El 2 de diciembre de 2020 Haas confirmó que Mick Schumacher competirá en Fórmula 1 a partir de 2021 tras su ascenso desde F2 y Ferrari Driver Academy.
El anuncio del 2 de diciembre de 2020 resolvió una de las incógnitas clave del invierno. Schumacher llegaba como campeón de Fórmula 2 y miembro consolidado de la Ferrari Driver Academy, un perfil que encajaba con la estrategia de futuro de Haas, un equipo limitado en recursos y con escaso margen para desarrollar su monoplaza durante 2021.
En lo deportivo la elección era coherente. Schumacher construyó su título de F2 a partir de una gestión sólida de neumáticos, ritmo constante en tandas largas y una mejora progresiva en clasificación. Estas características se ajustaban a un equipo que necesitaba regularidad y datos fiables más enn que picos de rendimiento.
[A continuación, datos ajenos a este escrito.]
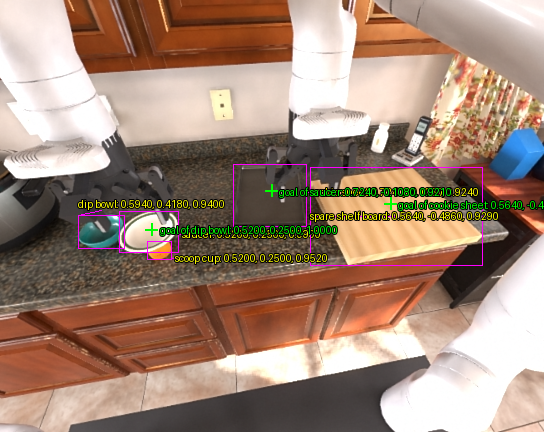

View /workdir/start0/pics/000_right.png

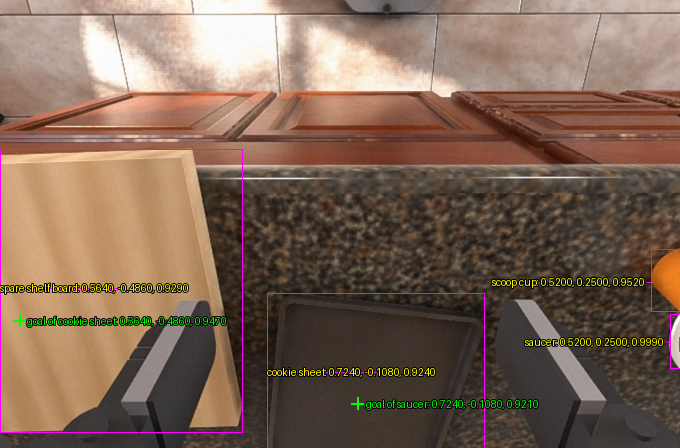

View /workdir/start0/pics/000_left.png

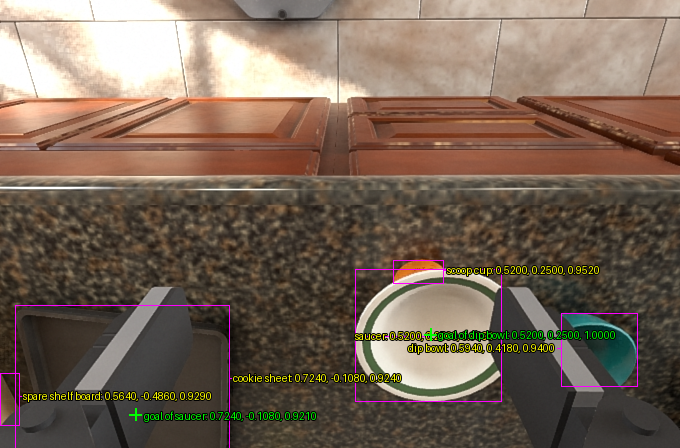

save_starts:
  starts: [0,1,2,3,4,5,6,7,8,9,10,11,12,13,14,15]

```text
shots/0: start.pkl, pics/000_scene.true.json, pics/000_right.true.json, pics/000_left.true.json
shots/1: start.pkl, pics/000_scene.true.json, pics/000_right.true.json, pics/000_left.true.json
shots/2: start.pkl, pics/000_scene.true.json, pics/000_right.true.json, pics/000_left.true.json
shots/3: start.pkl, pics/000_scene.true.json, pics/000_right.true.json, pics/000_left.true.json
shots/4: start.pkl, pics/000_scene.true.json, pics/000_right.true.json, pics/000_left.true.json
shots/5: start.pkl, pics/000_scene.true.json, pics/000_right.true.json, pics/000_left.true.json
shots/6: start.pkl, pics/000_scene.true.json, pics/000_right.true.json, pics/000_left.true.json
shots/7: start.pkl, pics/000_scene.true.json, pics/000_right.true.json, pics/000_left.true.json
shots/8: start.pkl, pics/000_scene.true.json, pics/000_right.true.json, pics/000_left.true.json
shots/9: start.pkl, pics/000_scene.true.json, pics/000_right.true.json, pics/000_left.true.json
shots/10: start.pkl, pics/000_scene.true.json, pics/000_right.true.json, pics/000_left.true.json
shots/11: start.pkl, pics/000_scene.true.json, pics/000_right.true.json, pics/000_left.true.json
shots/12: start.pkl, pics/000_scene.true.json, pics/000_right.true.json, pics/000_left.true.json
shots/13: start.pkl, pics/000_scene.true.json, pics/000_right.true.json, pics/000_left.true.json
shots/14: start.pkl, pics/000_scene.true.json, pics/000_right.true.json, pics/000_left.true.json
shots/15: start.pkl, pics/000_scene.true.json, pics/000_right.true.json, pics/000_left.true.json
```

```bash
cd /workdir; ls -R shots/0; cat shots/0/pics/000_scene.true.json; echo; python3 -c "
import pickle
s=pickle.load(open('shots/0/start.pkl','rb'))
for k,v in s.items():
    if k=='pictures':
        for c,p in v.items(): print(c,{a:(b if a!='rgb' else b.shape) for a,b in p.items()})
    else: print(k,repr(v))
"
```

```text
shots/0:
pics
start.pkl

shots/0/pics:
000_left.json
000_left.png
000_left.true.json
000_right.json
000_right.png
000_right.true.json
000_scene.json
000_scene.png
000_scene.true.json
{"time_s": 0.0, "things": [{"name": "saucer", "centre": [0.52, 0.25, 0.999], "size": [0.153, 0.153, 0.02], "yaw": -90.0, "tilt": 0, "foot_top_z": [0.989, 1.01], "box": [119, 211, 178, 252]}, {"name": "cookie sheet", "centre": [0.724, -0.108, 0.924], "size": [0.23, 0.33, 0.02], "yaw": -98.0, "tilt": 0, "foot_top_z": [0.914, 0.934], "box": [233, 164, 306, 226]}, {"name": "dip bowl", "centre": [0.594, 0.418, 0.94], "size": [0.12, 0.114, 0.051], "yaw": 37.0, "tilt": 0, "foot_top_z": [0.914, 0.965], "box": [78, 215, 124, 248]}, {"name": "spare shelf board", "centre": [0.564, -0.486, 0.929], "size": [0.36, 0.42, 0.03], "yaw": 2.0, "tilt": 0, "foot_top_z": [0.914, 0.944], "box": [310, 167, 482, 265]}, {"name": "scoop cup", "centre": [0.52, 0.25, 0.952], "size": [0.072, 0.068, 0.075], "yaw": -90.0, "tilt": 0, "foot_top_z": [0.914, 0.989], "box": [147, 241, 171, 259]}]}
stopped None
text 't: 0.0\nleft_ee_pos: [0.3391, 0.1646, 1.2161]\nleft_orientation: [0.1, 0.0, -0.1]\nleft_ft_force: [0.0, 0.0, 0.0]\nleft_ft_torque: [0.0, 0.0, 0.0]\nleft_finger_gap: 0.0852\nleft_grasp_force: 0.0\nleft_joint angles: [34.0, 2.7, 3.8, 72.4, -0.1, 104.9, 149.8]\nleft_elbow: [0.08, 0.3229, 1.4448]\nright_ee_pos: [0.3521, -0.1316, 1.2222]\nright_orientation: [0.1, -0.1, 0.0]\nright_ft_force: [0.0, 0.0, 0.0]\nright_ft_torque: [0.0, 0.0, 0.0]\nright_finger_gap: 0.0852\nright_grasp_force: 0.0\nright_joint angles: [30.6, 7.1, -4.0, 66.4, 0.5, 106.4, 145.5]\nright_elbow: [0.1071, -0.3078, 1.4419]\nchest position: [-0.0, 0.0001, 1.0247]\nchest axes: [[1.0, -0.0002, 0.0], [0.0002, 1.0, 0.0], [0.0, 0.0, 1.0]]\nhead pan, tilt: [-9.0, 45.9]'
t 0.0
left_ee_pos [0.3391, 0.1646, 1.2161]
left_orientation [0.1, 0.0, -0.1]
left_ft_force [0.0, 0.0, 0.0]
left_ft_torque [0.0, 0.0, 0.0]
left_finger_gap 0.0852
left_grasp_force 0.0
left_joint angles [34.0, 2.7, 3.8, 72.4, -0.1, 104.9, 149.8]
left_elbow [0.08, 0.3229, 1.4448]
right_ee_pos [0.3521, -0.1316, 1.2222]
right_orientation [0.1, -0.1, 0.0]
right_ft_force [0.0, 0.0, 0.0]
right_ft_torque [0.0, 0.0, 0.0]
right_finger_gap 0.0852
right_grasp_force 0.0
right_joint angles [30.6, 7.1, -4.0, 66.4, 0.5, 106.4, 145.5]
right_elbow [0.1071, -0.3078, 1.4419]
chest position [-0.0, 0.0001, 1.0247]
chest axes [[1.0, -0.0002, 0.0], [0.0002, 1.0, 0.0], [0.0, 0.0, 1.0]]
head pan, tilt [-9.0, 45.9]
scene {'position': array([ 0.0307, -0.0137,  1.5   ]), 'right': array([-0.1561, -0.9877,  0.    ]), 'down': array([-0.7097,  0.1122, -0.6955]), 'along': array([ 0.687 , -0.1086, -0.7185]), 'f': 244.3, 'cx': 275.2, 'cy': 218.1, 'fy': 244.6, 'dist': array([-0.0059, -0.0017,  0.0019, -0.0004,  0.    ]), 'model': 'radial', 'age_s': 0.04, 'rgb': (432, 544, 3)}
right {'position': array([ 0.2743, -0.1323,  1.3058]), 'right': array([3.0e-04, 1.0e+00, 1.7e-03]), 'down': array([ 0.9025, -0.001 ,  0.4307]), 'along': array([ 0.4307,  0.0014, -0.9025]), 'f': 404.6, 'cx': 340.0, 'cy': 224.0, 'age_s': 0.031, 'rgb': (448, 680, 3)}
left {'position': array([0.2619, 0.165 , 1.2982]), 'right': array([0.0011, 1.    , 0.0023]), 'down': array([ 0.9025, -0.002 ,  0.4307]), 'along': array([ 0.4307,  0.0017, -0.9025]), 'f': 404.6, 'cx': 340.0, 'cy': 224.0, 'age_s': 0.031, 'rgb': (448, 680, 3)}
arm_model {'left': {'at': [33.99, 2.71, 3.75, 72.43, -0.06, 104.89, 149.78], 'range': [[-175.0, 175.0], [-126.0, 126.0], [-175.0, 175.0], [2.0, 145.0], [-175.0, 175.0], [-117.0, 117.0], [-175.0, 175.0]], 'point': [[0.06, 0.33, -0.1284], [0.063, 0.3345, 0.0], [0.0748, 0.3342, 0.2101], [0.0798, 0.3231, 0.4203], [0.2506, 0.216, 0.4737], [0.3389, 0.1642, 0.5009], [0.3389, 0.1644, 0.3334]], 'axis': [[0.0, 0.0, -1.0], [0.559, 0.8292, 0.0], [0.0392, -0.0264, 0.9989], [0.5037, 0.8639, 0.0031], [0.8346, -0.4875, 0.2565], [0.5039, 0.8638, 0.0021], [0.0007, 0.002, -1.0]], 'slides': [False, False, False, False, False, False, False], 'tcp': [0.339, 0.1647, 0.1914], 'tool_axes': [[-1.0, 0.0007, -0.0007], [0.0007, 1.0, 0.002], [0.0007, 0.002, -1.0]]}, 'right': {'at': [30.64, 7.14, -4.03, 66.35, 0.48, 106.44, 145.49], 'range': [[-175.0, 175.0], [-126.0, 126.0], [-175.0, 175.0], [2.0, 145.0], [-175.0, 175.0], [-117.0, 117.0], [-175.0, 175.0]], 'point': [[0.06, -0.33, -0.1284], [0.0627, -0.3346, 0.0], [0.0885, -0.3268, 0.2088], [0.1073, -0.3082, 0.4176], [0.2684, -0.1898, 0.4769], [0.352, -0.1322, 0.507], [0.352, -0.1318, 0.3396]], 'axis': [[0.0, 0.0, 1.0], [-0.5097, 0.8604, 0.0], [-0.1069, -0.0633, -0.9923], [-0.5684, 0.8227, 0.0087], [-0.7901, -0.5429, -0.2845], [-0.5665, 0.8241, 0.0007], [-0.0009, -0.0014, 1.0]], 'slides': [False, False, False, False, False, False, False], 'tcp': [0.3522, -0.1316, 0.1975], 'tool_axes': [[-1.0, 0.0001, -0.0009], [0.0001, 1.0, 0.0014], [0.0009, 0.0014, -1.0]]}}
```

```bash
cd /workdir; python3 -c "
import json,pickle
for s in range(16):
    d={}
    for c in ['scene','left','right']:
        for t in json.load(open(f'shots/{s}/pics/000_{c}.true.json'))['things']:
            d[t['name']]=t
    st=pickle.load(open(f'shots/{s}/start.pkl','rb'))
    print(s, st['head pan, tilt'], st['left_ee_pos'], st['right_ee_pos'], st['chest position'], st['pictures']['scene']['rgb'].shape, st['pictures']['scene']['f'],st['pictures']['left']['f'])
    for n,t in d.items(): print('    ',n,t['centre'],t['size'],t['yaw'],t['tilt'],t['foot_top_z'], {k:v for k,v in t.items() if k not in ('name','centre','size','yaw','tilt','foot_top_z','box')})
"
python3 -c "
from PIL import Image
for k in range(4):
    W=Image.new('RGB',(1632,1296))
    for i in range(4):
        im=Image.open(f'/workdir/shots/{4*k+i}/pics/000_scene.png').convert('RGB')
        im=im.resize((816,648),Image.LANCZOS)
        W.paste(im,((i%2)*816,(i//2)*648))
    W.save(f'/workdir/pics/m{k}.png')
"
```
El fichaje también tenía implicaciones operativas. Haas esperaba que su disciplina en las reuniones técnicas facilitara el trabajo de desarrollo. La estructura de Ferrari aportaba apoyo adicional en simulador y preparación.
Para Schumacher el paso suponía la progresión natural de su trayectoria. El reto sería adaptarse a un coche destinado a rodar en la parte baja de la parrilla, pero el contexto le ofrecía margen para aprender sin presión inmediata de resultados.